El TRF consiste en observar lo que le interesa al niño y usar eso que le causa interés, para estimular el habla. Esto se determinó por un estudio de seis meses, en el cual se evaluó la respuesta de niños, de 2 a 12 años, con autismo. El tratamiento TRF fue aplicado a 50 niños junto con sus padres, mientras que los otros 50 niños, se sometieron a los tratamientos habituales.

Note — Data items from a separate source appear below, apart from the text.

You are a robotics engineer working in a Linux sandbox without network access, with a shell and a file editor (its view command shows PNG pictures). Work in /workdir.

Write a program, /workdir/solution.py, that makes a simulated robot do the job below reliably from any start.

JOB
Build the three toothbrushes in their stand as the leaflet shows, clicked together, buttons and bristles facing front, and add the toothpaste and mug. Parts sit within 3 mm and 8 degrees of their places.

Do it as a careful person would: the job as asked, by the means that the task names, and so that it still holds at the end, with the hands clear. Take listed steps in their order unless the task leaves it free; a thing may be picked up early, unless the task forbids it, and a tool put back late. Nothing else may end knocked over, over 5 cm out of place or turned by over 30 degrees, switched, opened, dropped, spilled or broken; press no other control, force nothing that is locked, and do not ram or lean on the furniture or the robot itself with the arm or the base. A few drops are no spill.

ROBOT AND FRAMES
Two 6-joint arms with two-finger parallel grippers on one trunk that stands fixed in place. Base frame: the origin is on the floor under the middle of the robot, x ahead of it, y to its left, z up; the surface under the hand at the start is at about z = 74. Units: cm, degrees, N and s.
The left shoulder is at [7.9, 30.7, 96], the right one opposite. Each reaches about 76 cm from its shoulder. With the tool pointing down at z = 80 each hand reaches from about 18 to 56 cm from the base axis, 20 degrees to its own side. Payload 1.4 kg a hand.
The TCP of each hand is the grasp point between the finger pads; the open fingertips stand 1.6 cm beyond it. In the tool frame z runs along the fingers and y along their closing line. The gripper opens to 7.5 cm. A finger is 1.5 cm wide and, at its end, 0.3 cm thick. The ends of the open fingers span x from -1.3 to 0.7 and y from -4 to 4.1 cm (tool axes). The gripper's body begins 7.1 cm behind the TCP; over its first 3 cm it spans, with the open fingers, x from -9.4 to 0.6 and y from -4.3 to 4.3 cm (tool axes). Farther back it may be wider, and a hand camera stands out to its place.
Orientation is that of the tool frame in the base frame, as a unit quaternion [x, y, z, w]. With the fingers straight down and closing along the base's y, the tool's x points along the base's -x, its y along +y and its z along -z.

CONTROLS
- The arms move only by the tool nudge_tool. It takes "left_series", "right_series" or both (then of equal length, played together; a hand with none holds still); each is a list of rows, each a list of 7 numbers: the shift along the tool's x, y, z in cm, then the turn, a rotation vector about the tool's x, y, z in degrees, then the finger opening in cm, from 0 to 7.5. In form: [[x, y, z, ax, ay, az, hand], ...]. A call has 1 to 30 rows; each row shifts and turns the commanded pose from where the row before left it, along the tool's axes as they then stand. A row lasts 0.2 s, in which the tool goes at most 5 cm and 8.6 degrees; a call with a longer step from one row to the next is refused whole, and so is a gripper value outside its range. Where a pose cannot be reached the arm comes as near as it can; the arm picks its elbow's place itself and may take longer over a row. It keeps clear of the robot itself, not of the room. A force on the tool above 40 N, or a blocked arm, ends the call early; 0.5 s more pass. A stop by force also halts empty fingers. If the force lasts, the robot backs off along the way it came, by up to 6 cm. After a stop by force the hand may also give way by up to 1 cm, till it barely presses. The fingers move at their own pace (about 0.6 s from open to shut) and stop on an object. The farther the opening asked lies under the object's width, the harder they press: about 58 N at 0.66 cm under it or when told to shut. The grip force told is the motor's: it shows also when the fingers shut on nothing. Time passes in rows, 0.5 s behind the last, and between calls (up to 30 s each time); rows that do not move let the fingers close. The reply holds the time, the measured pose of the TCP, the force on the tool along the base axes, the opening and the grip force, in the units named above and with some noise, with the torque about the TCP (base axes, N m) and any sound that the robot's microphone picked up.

Los resultados en el grupo tratado con TRF fueron sorprendentes según lo observado mejorando con esta técnica las habilidades de vocabulario y comunicación en su niño, ayudando a entender lo que él niño quería y necesitaba, además de ayudarlo a disminuir sus niveles de frustración.

Al finalizar el período de estudio, los niños en el grupo TFR hablaron más que aquellos en el grupo de comparación, y lograban usar palabras comunes que podían ser identificadas por otros, un marcador de interés en el progreso, dado que muchos de los niños participantes hablaban confusamente al inicio del estudio. Por estas razones, los investigadores de Stanford piensan, que esta es una técnica prometedora que puede mejorar el habla del niño autista, pero que necesita investigaciones más amplias, para poder evaluar si se reproducen los resultados, además sugieren a los padres de los niños que se involucren totalmente en la terapia, lo cual es fundamental, porque se les enseña cómo establecer situaciones para motivar a sus hijos a comunicarse mejor. Hay que educar y concientizar a la familia, para que se involucre totalmente en el tratamiento, porque el niño con TEA vive integrado en su ambiente familiar, por lo que una adecuada información en sus parientes, hará posible potenciar la intervención, logrando un mayor aprendizaje con un menor grado de frustración y estrés. En este sentido, no sólo será necesario un diagnóstico adecuado, sino también la formación a la familia para que puedan estimular al niño, además del apoyo institucional y la comprensión de la sociedad.